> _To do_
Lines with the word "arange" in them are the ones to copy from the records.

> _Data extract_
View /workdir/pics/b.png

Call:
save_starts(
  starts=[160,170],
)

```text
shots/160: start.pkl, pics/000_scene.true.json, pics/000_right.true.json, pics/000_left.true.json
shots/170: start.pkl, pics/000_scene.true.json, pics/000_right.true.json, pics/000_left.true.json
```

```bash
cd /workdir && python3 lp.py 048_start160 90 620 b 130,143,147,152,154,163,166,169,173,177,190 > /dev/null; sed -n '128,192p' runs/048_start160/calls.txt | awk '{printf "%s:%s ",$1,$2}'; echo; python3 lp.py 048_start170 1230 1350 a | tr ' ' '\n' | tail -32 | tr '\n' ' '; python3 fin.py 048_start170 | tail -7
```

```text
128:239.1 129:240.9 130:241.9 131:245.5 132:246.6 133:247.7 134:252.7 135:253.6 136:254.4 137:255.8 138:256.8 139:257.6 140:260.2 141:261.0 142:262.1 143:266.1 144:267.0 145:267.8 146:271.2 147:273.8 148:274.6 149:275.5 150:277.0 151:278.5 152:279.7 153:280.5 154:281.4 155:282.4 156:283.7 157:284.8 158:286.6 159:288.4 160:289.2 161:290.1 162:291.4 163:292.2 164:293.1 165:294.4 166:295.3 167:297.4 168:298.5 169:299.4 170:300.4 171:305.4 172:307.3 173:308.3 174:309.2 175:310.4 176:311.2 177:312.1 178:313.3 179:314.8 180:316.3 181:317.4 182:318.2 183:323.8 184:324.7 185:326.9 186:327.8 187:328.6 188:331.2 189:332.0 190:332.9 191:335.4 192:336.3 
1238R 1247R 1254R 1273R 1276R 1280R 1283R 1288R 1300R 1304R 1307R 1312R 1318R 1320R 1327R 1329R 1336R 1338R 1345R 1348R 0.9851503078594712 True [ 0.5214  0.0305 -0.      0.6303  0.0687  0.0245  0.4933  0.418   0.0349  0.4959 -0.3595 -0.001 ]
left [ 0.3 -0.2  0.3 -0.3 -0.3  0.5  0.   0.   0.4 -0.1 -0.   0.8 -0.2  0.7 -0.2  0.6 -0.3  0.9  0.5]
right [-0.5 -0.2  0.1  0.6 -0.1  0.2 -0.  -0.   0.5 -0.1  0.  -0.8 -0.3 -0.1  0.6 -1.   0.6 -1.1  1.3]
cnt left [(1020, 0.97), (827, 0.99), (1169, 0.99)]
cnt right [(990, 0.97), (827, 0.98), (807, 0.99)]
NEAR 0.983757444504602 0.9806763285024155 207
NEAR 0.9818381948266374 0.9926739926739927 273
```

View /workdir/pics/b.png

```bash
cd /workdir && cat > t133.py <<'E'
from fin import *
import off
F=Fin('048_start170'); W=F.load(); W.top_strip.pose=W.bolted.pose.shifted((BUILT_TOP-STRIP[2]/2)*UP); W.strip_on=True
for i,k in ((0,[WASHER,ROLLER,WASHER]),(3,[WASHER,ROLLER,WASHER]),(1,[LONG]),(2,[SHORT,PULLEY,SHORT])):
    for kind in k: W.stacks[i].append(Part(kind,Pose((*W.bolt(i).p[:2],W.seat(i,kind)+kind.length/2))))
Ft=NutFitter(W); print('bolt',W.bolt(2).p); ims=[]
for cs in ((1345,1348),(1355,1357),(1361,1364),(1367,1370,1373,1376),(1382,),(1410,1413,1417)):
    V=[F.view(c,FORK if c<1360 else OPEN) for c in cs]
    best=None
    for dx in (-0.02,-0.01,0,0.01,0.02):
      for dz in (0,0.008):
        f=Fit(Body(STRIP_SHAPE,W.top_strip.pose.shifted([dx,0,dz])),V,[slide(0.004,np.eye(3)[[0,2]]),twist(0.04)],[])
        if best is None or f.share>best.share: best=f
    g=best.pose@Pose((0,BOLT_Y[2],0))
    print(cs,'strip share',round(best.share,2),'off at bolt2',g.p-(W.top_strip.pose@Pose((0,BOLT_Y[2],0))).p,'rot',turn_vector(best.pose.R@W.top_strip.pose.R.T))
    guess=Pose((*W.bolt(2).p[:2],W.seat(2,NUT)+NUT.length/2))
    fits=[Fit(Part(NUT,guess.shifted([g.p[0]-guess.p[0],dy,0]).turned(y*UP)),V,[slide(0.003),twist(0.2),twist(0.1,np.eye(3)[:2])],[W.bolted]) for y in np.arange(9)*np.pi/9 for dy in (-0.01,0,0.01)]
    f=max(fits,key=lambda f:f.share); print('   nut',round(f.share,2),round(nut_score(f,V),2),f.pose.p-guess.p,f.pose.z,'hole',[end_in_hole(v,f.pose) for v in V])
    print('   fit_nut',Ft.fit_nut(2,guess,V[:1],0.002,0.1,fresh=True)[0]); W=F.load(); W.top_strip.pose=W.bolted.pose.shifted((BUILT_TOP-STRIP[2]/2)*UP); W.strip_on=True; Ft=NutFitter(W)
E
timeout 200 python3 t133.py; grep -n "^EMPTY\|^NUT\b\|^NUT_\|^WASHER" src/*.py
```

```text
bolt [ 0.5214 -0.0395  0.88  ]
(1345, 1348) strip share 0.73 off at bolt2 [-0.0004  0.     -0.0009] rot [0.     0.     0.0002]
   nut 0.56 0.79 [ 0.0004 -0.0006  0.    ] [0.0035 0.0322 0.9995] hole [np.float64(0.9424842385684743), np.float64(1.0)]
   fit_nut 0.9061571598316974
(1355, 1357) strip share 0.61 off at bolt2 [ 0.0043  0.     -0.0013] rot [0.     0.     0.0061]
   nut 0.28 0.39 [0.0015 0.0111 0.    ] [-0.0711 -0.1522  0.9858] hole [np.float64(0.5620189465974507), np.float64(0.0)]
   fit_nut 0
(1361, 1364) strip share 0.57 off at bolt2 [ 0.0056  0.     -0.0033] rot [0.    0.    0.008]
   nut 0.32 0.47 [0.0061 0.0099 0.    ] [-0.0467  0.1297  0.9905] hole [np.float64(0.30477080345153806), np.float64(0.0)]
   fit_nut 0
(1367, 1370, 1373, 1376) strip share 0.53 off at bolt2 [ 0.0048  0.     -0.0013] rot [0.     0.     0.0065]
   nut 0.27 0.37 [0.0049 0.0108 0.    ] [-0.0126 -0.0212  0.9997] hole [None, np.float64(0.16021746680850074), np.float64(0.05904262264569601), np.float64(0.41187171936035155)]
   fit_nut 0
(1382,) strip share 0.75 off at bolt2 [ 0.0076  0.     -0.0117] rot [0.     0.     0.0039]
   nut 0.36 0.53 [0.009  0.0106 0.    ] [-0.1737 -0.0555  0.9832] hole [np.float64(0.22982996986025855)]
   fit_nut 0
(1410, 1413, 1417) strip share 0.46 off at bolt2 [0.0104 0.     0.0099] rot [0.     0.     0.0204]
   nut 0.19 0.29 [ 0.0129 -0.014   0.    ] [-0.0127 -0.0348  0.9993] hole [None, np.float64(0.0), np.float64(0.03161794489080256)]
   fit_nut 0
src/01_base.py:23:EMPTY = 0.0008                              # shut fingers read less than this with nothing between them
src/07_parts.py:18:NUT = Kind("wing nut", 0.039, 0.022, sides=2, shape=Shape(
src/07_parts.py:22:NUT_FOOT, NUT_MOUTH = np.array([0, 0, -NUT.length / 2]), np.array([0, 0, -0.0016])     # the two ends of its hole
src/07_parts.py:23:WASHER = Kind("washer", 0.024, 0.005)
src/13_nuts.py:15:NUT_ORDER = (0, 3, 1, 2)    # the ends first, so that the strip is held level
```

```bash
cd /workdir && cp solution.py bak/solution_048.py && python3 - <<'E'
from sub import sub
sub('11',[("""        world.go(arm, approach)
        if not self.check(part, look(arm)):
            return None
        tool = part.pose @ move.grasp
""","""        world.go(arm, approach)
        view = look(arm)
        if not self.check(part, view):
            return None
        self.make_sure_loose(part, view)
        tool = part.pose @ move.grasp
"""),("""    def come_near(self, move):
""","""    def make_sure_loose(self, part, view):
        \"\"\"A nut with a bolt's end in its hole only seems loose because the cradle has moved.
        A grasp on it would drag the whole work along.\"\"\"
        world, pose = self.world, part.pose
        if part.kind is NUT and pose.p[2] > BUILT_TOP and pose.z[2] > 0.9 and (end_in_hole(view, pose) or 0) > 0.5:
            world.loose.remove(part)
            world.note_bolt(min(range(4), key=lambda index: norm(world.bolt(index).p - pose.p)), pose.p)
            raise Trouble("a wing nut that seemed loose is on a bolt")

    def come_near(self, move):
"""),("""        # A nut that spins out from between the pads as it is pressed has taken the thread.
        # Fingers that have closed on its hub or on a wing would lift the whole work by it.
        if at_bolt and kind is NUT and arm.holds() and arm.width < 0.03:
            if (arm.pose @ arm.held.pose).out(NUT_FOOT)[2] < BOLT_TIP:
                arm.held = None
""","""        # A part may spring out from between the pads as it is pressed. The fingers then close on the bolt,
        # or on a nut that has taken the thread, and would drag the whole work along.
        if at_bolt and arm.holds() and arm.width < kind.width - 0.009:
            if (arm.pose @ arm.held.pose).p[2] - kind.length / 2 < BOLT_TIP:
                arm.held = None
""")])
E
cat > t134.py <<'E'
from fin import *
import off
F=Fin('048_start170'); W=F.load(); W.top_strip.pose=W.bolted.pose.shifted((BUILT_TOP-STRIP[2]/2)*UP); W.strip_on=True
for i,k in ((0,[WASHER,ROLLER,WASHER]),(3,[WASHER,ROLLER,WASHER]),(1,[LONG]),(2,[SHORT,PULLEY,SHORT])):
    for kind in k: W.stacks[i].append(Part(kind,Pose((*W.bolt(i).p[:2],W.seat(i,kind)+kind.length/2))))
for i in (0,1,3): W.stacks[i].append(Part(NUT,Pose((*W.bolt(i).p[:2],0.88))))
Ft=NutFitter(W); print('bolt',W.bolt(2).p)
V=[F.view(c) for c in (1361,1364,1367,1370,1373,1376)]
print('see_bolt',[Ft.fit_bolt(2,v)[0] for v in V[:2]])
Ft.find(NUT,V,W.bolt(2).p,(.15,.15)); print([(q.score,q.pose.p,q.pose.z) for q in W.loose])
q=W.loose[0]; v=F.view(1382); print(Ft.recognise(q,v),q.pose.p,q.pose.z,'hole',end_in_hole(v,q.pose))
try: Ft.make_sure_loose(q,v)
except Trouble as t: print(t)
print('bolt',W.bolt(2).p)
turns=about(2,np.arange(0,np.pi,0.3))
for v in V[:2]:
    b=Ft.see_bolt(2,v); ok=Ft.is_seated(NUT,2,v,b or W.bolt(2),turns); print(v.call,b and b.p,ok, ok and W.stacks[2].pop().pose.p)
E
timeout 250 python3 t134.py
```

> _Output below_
    fits=[Fit(Part(NUT,guess.shifted([g.p[0]-guess.p[0],dy,0]).turned(y*UP)),V,[slide(0.003),twist(0.2),twist(0.1,np.eye(3)[:2])],[W.bolted]) for y in np.arange(9)*np.pi/9 for dy in (-0.01,0,0.01)]
turns=about(2,np.arange(0,np.pi,0.3))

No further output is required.